I have a few of these Svetlanas, I really like them. I believe the numbers at the bottom are the date? O3 of 06? Makes sense with the set I have.
I was thinking that might be what those numbers are. I'm looking forward to trying these out soon. I don't remember if I pulled them out of my 1990 2100 or the 2003 TSL100. I retubed and biased both of them when I picked them up. Never actually gave them a listen. Since I have a quad I might try them in my 2203 clone. It sounds pretty righteous with current production Mullards, so this could be a good test.
 
I was thinking that might be what those numbers are. I'm looking forward to trying these out soon.

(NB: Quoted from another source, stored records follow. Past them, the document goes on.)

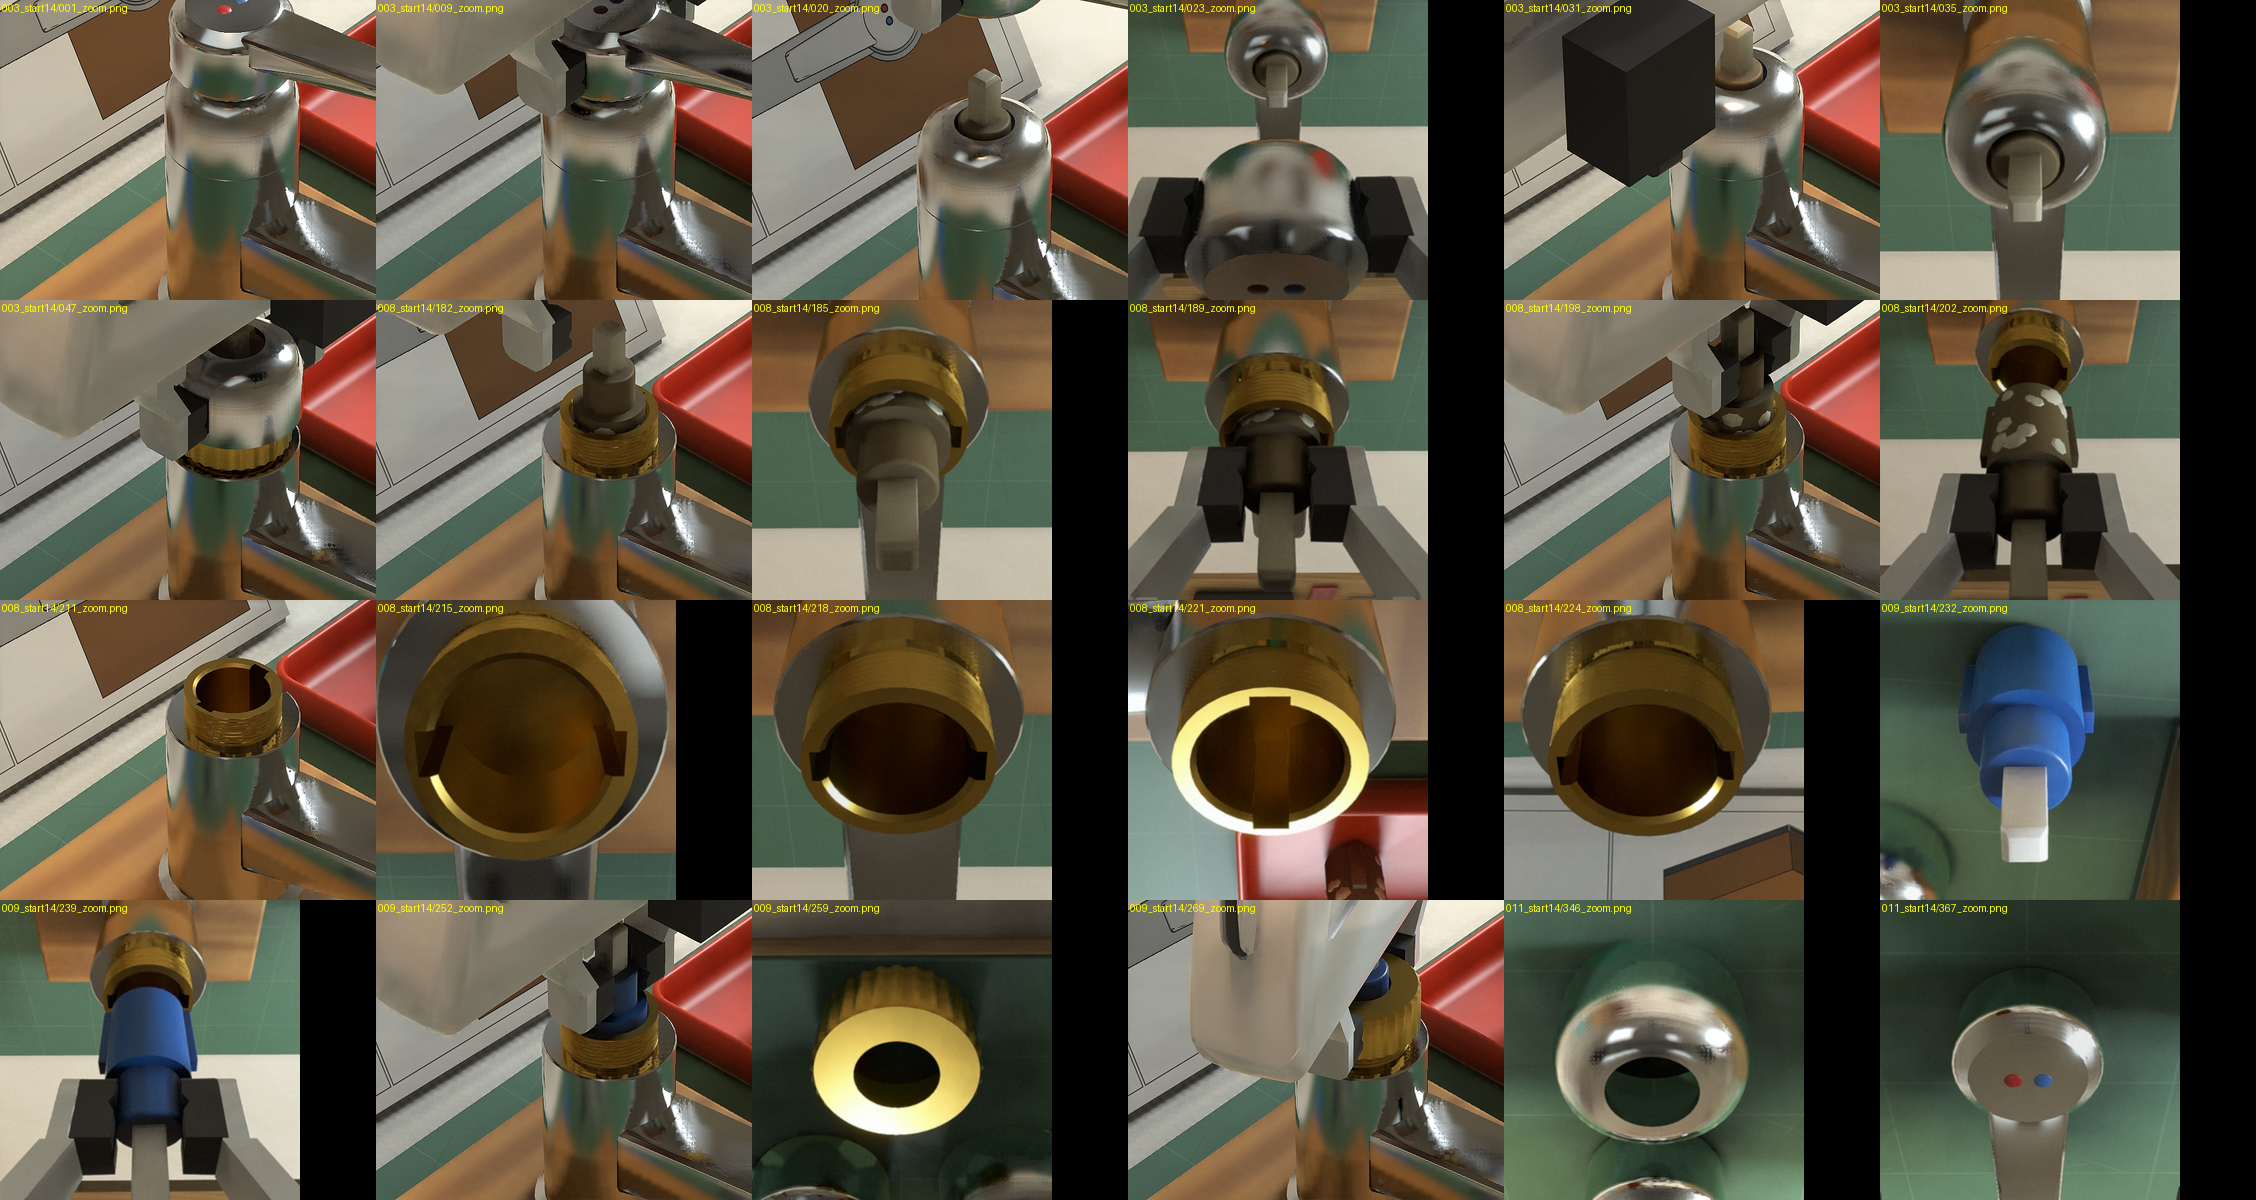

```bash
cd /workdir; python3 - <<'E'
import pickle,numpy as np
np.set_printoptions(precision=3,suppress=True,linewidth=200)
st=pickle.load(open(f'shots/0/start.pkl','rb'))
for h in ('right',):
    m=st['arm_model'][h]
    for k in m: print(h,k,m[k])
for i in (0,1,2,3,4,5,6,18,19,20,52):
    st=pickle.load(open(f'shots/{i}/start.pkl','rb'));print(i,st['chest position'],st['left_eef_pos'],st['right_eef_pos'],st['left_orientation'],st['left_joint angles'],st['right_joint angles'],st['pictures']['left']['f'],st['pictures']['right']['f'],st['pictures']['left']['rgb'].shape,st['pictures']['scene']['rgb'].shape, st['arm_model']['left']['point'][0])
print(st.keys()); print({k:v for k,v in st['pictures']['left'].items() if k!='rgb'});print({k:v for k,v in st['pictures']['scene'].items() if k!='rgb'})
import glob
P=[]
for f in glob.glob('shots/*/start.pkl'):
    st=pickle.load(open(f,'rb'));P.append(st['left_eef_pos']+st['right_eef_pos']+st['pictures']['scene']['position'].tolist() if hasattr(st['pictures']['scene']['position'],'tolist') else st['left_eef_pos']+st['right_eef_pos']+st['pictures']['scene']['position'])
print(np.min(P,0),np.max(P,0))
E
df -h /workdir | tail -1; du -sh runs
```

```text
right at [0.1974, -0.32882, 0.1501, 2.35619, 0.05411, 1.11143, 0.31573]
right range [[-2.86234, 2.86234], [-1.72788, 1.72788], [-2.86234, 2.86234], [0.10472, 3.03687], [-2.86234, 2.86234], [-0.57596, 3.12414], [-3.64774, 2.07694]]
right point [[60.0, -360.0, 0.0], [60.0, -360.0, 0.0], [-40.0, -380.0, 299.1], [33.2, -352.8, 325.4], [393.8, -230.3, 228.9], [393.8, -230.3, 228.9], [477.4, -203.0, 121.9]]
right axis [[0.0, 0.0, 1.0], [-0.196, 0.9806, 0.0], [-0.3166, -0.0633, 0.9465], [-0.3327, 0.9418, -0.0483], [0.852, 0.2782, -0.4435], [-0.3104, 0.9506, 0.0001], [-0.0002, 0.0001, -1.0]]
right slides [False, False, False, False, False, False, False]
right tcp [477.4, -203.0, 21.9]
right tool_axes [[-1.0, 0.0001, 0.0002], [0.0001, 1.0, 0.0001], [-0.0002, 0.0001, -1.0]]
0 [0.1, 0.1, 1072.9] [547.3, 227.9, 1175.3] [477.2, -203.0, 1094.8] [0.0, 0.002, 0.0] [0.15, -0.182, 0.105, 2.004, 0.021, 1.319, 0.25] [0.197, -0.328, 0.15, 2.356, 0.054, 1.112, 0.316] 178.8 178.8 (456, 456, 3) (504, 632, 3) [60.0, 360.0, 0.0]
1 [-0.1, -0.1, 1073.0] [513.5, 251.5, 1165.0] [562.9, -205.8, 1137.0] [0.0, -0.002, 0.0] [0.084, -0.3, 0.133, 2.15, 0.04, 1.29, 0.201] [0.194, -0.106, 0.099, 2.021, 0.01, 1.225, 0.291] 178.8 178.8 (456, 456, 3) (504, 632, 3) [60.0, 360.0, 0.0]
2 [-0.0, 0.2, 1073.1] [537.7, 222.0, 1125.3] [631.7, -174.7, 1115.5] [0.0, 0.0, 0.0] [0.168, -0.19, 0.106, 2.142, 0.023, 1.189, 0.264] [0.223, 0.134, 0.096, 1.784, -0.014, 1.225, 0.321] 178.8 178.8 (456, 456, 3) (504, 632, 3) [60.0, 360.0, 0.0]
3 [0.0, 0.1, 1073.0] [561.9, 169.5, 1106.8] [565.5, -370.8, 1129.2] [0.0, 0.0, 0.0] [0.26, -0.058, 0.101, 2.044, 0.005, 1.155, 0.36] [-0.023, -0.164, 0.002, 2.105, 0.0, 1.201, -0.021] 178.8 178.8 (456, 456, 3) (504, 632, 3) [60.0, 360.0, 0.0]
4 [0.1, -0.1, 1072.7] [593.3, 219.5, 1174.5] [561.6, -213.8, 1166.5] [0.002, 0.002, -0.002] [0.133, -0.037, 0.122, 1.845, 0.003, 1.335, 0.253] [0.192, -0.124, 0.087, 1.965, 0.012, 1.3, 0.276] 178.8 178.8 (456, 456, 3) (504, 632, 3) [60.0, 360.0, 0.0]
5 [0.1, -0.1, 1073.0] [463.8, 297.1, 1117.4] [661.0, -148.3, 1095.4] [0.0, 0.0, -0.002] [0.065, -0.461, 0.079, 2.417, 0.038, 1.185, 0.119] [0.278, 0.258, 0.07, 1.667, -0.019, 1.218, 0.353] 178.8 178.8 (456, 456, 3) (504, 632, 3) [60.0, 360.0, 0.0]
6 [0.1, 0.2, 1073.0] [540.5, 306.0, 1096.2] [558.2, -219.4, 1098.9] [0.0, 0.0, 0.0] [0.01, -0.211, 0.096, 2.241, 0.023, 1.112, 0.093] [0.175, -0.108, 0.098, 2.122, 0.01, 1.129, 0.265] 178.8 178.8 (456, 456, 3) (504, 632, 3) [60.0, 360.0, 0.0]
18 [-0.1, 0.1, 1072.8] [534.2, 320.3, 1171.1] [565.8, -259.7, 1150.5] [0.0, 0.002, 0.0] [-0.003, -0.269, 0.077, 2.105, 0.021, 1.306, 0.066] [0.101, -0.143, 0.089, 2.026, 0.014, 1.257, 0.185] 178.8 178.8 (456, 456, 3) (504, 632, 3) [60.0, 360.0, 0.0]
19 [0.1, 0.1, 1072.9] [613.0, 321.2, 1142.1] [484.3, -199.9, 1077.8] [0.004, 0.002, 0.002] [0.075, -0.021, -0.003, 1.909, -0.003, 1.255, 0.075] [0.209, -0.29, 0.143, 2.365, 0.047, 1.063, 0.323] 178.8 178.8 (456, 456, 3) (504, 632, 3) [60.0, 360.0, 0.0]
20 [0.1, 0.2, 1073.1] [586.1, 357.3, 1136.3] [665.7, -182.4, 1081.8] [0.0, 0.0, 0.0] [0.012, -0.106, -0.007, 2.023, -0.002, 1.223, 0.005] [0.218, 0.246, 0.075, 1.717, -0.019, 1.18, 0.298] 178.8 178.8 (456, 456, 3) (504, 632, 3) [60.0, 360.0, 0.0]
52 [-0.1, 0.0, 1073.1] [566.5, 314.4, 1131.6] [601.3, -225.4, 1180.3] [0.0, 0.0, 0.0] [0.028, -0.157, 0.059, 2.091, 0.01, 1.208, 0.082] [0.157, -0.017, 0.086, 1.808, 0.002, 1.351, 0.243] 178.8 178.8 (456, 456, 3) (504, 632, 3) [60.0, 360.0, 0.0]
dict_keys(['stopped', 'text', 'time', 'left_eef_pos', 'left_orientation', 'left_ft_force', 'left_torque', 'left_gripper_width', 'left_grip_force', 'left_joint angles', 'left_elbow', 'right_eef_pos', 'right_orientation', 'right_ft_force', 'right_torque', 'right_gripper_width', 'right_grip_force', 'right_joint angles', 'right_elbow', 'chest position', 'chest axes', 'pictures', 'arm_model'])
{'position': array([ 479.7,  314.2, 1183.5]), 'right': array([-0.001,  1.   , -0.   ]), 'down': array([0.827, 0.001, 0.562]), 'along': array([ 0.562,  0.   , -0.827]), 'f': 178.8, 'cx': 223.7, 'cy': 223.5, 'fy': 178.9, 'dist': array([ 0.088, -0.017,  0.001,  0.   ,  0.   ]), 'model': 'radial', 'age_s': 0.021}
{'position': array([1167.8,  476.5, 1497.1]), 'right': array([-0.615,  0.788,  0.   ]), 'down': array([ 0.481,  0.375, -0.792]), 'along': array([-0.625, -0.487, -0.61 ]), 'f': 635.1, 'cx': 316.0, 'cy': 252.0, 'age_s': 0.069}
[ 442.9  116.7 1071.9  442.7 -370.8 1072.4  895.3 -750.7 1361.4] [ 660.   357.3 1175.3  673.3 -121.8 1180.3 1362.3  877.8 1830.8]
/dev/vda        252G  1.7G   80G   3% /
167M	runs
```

I don't remember if I pulled them out of my 1990 2100 or the 2003 TSL100. I retubed and biased both of them when I picked them up. Never actually gave them a listen. Since I have a quad I might try them in my 2203 clone. It sounds pretty righteous with current production Mullards, so this could be a good test.
Maybe it's year 03 and month 06? I believe mine came with my TSL as well.
 
I like double D getters and double D's just fine

 
I like double D getters and double D's just fine

Yes, these are fine tubes, as are the Amperex Bugle Boy 12AX7/ECC83.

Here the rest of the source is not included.